I've added new functionality, but it doesn't work
Third-Party Embeds Blocked? How to Fix Auto-Blocking by Your Cookie Consent System
If you've recently added a new third-party feature like a YouTube video embed, a Mapbox map, a Spotify player, or a Calendly scheduler and it's not loading properly for users who haven't accepted all cookies, your cookie consent system is likely doing its job by auto-blocking it.
This article explains the common reason for this issue and provides a step-by-step fix for web developers and site owners.
The Problem: Invisible Scripts and Consent
Cookie consent management platforms (CMPs) adhere to privacy best practices (like GDPR and CCPA) by implementing pre-consent blocking.
This means that any script or embed that could drop a cookie, track a user, or transmit data to a third party is blocked by default until the user explicitly gives consent for the relevant cookie category (e.g., Marketing, Analytics, or Functional).
The Root Cause
When you add a new feature, your cookie banner doesn't automatically recognise or classify it. It sees a new, unknown script (e.g., the YouTube iframe or Mapbox JavaScript file) and treats it as a potential privacy risk, resulting in a "Blocked content" message.

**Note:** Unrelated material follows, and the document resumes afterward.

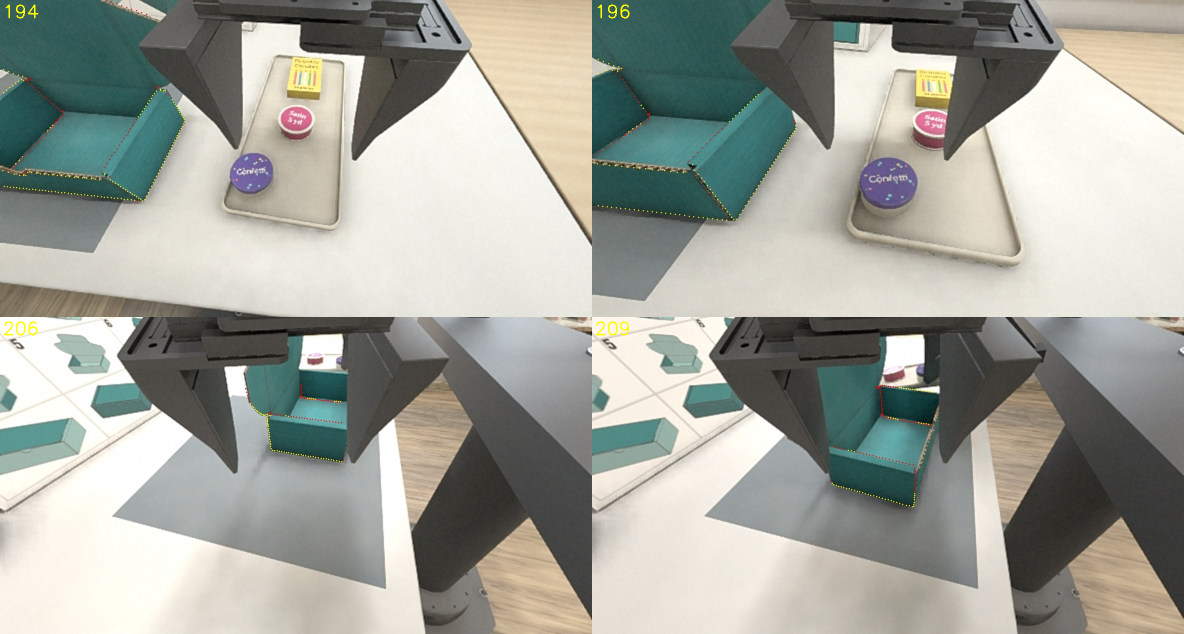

"This third party embed for [Service name] is being blocked. For privacy purposes, this third party script has been auto-blocked. The website owner needs to follow these steps to add this third party Service."
Your Fix: You must explicitly register and classify this new service within your cookie policy and cookie banner so it knows what the script is, what kind of cookies it uses, and when it is safe to load it.
The Solution: Registering Your New Third-Party Service
To resolve the auto-blocking issue, you need to configure your cookie consent system to recognise the new embed.
Step 1: Identify the New Service
Determine the exact third-party service you added. This will be the name you search for or register in your consent tool (e.g., Google Maps, YouTube Video, Vimeo, HubSpot Forms).
Step 2: Access Your CMP/Cookie Policy Tool
Log into your Consent Management Platform at policies.termageddon.com
Step 3: Add and Classify the Service
- Open your site's policy
- Click 'edit' for the Cookie Policy and Consent Tool
- Scroll to the bottom and click the gray 'add Service' button
- Select 'pre-defined' and search for the third party Service.
- Search for the Pre-defined Service from the library. Search for the identified service (e.g., "YouTube") and add it to your website's active services.
- Assign a Category: Classify the service into the appropriate cookie category:
- Functional: Often required for basic feature operation (e.g., a language selector).
- Marketing: Used for tracking and personalised content (most video embeds, social media pixels, maps, analytics fall here).
- Essential: The site cannot function with out it (The CMP, Google Tag Manager, some Captcha services).
Step 4: Update and Publish Your Cookie Banner
Save your changes and your cookie consent tool will auto update.
Step 5: Test and tweak
In a new incognito window visit the website to see the new behaviour. Deny all and reload the page, and accept all and relaod the page to see the fetaure load, or not. If it is loading when you do not expect it to do so then you may need to tweak the way your script is controlled.
You can add the following to your page to ignore all blocking for a service, the ID to place in the code can be found when editing the service in the previous step. This example ignores all blocking for hCaptcha:
<!--Ignore Blocking for hCaptcha --><script>uc.deactivateBlocking(['QjO6LaiOd', // hCaptcha is not blocked]);</script>
Step 6: Update your Cookie Policy
Proceed to the 'Data Type Questions' section in Termageddon, and for each data type collected by this new service add the "Purpose for collecting this information", "Sources of this information" and "What categories of third parties have you shared this personal information with?"
This ensures that the data collected by this service is now visible in the Cookie policy.
Should the script be on the site or in Google Tag Manager?
A script should be deployed in Google Tag Manager (GTM) when it is related to marketing, analytics, or simple dynamic functionality that needs to be deployed or changed quickly without involving developers.
This requires specific triggering based on consent details passed from the CMP to Google Tag Manager in the data layer.
Scripts should be placed directly in the website code when the feature is a core structural, functional, or high-security component of the application.
Both methods require adding the service to the cookie policy, and cookie banner system in order to work.